Gaiman’s children’s novels, such as Coraline and The Graveyard Book, are deservedly decorated, but even his adult novels often have a childlike quality to them, a deceptively innocent air. This novel certainly does, as does Stardust. They are rather like fairy tales with even more of an edge than the Brothers Grimm. Gaiman seems never to have lost his memories of what it is really like to be a child. He has great sympathy for children, and does not consider childhood to be a carefree time. In the 2012 Zena Sutherland Lecture, he stated:
Children are a relatively powerless minority, and, like all oppressed people, they know more about their oppressors than their oppressors know about them. (Find this in his journal here.)

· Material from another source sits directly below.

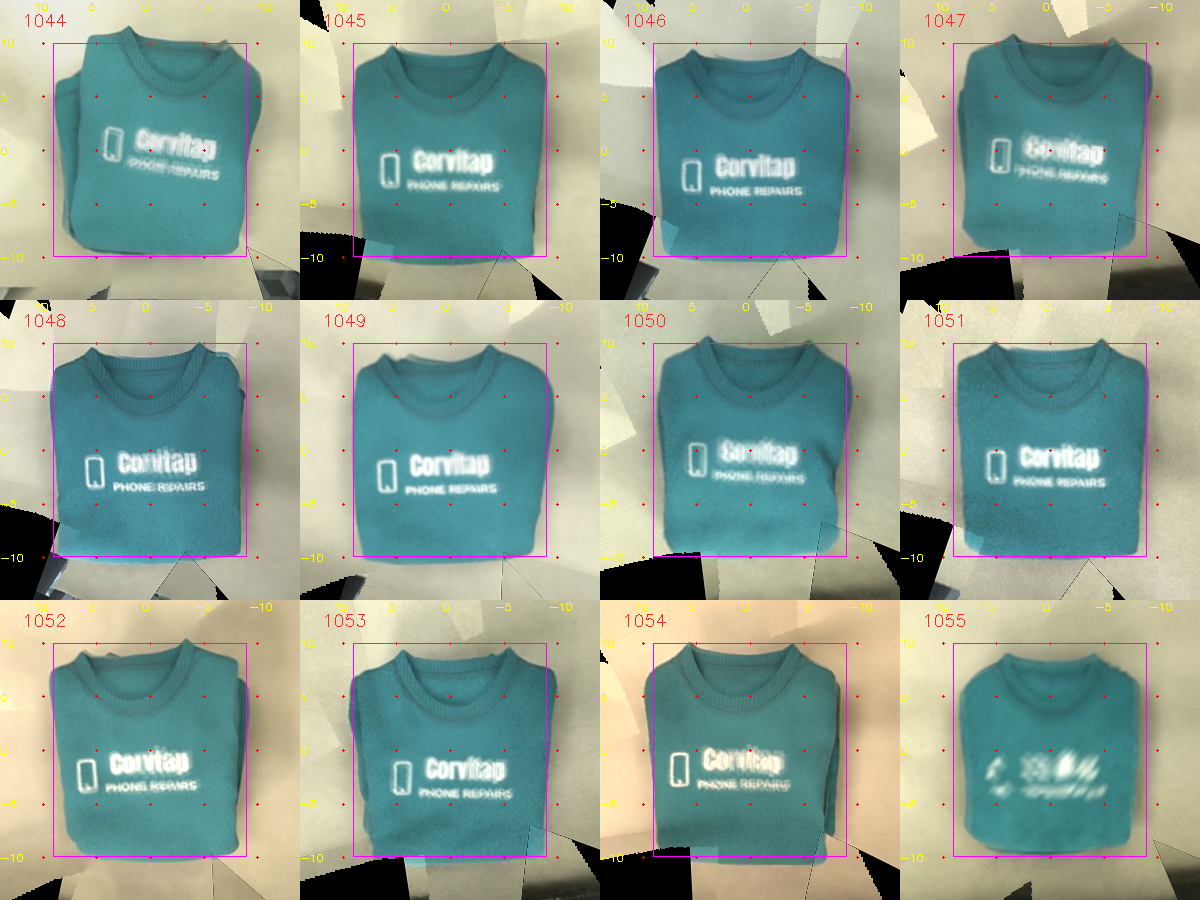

Many of the worst situations that children in his novels face come as a result of the negligence or bad choices of the adults who were supposed to protect them. On the other hand, he also portrays wonderful, caring adults, such as Lettie’s mother and grandmother. Lettie is an ageless character, in many ways, and when the boy opines that grown-ups are not afraid of anything, Lettie says:
I’m going to tell you something important. Grown-ups don’t look like grown-ups on the inside either. Outside, they’re big and thoughtless and they always know what they’re doing. Inside, they look just like they always have. Like they did when they were your age. The truth is, there aren’t any grown-ups. Not one, in the whole wide world. (P. 112)
I can highly recommend this enchanting and frightening tale to older teens and adults. If there is an audiobook in the works, do plan to listen. Neil Gaiman has a wonderful voice, and he reads most of his own audiobooks. In the meantime, you can go to YouTube and watch his commencement address called “Make Good Art” which was also made into a book that I recently gave as a graduation present. As a matter of fact, I think I’ll go listen to that speech again right now!
Disclaimer: I read a library copy of this book. My gushing opinions are solely my own and do not reflect those of my employer or anyone else.